Vingataramin Laurie, Frost Eric H
Département de microbiologie et d'infectiologie, Faculté de médecine et des sciences de la santé, Université de Sherbrooke, Sherbooke, Quebec, Canada.
Biotechniques. 2015 Mar 1;58(3):120-5. doi: 10.2144/000114263. eCollection 2015 Mar.

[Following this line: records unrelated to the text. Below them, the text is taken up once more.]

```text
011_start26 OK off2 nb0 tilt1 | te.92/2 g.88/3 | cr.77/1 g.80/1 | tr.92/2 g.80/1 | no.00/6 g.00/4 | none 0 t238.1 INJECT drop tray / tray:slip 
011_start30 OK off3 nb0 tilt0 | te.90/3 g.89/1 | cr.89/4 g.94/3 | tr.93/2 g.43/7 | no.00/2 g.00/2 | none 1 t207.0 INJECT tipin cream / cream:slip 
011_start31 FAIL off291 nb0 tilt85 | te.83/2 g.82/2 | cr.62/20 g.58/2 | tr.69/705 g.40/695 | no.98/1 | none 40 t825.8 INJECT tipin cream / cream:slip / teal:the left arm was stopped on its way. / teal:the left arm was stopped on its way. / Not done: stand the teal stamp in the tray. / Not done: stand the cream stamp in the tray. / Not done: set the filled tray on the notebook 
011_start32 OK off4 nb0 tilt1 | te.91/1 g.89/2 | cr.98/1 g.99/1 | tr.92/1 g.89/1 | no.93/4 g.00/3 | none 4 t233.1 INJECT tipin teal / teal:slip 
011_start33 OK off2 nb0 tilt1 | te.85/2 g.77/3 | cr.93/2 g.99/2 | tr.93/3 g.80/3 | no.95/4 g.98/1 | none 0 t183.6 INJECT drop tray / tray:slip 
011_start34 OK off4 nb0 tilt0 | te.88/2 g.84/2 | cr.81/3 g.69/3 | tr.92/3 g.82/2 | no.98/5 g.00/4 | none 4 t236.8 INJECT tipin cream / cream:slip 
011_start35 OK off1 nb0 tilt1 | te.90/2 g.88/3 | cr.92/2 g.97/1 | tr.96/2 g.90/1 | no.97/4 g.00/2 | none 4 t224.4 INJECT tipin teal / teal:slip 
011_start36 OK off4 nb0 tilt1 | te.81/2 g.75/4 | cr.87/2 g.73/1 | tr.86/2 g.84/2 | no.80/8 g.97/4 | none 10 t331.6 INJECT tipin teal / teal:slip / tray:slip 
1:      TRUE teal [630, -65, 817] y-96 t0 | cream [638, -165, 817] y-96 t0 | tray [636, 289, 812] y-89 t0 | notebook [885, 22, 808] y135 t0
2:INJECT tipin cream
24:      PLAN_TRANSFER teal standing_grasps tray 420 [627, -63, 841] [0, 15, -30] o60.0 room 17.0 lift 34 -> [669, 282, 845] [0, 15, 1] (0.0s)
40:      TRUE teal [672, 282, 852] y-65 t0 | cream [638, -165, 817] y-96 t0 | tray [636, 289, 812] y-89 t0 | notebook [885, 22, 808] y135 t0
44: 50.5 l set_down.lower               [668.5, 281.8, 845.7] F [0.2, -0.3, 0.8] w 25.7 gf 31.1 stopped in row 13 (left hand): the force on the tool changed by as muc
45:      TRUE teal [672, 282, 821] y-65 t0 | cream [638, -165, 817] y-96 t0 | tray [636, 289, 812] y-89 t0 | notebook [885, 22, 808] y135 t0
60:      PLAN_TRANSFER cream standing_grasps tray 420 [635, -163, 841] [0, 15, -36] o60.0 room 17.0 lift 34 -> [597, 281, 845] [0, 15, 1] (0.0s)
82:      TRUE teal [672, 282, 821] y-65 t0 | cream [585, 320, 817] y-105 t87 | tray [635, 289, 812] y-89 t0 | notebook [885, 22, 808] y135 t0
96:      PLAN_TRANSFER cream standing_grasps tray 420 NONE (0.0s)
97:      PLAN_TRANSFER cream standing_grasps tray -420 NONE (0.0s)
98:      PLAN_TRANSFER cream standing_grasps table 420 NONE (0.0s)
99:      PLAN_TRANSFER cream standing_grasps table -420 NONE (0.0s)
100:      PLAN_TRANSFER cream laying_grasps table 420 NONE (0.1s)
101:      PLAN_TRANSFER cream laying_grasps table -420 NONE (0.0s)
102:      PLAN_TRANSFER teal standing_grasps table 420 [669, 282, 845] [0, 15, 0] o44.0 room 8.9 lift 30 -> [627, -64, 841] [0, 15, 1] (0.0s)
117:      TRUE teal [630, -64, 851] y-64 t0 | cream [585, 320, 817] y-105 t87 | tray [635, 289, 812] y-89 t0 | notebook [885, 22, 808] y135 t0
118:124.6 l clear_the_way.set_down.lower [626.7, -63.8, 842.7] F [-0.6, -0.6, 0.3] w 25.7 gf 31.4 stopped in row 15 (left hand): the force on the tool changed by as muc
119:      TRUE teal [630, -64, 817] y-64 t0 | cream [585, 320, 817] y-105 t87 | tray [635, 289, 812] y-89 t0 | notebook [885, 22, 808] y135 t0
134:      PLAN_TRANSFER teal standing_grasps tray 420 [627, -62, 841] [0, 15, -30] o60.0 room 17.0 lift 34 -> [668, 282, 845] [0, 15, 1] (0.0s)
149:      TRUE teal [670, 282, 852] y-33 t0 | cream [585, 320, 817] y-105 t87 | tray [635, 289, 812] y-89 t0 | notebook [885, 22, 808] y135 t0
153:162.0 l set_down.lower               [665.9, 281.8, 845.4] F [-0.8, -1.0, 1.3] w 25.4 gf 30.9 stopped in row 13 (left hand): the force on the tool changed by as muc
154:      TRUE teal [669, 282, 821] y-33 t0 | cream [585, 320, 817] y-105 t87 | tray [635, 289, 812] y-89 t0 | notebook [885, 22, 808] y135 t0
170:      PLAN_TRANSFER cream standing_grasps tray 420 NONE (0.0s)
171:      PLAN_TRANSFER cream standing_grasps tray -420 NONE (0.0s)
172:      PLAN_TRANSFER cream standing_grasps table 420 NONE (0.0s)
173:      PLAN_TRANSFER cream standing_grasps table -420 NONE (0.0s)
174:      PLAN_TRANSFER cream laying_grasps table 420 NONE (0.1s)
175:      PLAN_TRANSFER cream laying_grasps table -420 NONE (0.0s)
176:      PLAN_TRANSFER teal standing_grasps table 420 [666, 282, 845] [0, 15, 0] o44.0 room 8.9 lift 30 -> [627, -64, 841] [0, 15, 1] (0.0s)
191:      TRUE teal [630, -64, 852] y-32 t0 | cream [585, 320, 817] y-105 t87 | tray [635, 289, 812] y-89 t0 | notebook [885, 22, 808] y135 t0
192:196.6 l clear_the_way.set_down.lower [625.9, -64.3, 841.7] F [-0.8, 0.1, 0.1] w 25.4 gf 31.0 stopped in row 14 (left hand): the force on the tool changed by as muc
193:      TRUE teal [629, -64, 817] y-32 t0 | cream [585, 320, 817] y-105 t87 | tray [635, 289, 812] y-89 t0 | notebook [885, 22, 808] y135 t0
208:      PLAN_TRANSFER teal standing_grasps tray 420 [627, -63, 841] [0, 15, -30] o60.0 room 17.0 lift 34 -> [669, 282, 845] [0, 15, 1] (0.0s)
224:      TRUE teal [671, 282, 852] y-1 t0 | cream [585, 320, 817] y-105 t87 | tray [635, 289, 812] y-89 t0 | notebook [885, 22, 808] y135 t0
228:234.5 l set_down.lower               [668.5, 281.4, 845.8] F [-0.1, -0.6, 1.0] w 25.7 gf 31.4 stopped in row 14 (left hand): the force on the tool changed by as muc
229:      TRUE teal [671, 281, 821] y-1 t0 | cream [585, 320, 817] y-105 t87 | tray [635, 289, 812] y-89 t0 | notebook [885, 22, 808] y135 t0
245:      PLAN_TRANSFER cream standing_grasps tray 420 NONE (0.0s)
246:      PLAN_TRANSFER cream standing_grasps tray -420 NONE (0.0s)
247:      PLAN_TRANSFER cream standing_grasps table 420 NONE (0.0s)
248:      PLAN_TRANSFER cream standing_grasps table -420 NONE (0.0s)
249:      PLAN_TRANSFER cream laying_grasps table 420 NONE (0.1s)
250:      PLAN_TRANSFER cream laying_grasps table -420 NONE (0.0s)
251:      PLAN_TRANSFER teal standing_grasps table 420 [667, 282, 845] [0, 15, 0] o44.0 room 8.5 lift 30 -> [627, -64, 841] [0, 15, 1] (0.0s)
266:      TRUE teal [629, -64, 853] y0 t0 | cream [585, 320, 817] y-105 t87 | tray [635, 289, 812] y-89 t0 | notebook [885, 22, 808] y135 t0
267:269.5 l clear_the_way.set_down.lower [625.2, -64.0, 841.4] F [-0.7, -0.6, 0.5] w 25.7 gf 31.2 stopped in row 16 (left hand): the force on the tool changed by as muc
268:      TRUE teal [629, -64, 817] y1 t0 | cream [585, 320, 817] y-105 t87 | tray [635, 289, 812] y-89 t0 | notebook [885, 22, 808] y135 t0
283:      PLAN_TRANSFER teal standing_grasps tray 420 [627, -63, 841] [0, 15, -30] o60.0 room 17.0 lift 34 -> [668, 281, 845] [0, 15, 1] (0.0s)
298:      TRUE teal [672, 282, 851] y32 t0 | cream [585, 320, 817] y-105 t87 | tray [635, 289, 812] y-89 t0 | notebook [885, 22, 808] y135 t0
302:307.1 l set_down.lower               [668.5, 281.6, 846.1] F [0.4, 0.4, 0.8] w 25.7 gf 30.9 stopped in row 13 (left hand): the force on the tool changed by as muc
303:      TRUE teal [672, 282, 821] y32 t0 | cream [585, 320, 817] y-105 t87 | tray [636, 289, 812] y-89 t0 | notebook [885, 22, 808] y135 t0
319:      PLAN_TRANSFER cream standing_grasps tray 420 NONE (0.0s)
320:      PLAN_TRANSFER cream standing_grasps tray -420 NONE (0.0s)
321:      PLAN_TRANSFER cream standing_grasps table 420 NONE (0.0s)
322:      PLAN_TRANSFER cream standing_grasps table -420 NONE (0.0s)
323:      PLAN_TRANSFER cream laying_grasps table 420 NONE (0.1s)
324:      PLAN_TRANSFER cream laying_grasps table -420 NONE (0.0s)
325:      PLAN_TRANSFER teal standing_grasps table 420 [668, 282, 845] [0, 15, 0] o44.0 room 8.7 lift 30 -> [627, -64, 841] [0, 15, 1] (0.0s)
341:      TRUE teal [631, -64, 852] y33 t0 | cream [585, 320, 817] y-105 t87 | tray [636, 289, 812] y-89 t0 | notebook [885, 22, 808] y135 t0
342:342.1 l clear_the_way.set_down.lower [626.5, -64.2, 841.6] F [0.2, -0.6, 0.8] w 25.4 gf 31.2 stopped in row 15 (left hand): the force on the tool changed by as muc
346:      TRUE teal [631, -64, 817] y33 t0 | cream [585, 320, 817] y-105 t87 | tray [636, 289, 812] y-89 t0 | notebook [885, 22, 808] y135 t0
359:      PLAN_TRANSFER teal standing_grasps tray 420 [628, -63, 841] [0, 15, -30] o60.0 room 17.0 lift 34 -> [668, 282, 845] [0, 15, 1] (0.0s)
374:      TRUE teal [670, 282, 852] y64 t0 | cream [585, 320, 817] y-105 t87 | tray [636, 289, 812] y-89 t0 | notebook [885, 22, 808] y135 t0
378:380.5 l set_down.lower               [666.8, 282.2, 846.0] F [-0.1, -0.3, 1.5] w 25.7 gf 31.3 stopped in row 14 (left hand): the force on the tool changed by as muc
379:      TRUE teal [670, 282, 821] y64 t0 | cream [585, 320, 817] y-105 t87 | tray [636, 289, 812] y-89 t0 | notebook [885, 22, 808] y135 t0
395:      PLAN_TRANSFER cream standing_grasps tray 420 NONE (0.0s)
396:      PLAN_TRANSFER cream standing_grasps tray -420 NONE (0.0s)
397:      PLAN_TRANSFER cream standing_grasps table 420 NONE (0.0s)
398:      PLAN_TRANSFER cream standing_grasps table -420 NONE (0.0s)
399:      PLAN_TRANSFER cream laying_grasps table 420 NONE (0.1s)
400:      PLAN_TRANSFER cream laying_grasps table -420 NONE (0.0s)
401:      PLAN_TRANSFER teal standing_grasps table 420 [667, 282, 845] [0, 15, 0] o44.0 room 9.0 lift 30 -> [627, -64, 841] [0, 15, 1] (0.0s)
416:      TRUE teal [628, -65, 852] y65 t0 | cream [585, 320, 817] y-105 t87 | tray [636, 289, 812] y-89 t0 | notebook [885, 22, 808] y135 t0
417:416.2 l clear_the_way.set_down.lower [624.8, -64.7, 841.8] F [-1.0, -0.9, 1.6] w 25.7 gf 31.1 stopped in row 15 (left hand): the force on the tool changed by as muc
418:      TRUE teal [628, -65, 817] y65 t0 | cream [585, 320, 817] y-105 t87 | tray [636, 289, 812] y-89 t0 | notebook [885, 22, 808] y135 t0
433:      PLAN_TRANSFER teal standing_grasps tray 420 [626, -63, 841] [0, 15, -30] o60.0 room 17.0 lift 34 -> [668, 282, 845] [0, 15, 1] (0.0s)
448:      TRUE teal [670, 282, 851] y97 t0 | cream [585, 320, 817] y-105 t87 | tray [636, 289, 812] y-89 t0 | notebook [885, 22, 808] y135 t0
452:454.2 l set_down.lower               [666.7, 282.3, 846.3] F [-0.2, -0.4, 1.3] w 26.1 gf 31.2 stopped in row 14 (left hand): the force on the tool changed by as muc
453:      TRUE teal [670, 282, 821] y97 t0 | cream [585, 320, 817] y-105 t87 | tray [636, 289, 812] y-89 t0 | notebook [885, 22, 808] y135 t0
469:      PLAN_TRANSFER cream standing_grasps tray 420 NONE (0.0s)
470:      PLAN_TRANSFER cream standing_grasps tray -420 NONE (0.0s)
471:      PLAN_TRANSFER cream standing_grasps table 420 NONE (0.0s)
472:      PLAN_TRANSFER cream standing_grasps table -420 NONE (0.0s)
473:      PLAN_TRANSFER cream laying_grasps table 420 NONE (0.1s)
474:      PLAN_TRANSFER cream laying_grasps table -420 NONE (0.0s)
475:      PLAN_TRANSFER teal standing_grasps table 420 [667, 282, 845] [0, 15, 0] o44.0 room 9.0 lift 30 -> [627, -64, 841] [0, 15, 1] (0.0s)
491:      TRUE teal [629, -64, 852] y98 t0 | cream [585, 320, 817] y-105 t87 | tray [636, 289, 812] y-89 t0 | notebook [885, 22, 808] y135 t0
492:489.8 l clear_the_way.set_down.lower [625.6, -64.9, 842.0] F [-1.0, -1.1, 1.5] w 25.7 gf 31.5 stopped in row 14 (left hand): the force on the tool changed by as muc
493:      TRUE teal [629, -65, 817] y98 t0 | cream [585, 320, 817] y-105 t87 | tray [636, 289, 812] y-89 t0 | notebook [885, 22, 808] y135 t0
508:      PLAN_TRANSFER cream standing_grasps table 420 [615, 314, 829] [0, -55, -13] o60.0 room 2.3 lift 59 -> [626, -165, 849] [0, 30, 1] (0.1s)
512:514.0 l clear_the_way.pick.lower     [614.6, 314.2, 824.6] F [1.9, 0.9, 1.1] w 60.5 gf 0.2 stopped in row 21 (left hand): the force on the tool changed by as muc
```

Guanidine thiocyanate breakage of microorganisms has been the standard initial step in genomic DNA (gDNA) extraction of microbial DNA for two decades, despite the requirement for pretreatments to extract DNA from microorganisms other than Gram-negative bacteria. We report a quick and low-cost gDNA extraction protocol called EtNa that is efficient for bacteria and yeast over a broad range of concentrations. EtNa is based on a hot alkaline ethanol lysis. The solution can be immediately centrifuged to yield a crude gDNA extract suitable for PCR, or it can be directly applied to a silica column for purification.
二十年来,硫氰酸胍裂解微生物一直是从微生物中提取基因组DNA(gDNA)的标准初始步骤,尽管从革兰氏阴性菌以外的微生物中提取DNA需要进行预处理。我们报告了一种快速且低成本的gDNA提取方案,称为EtNa,它在很宽的浓度范围内对细菌和酵母都有效。EtNa基于热碱性乙醇裂解。该溶液可立即离心以产生适用于PCR的粗gDNA提取物,也可直接应用于硅胶柱进行纯化。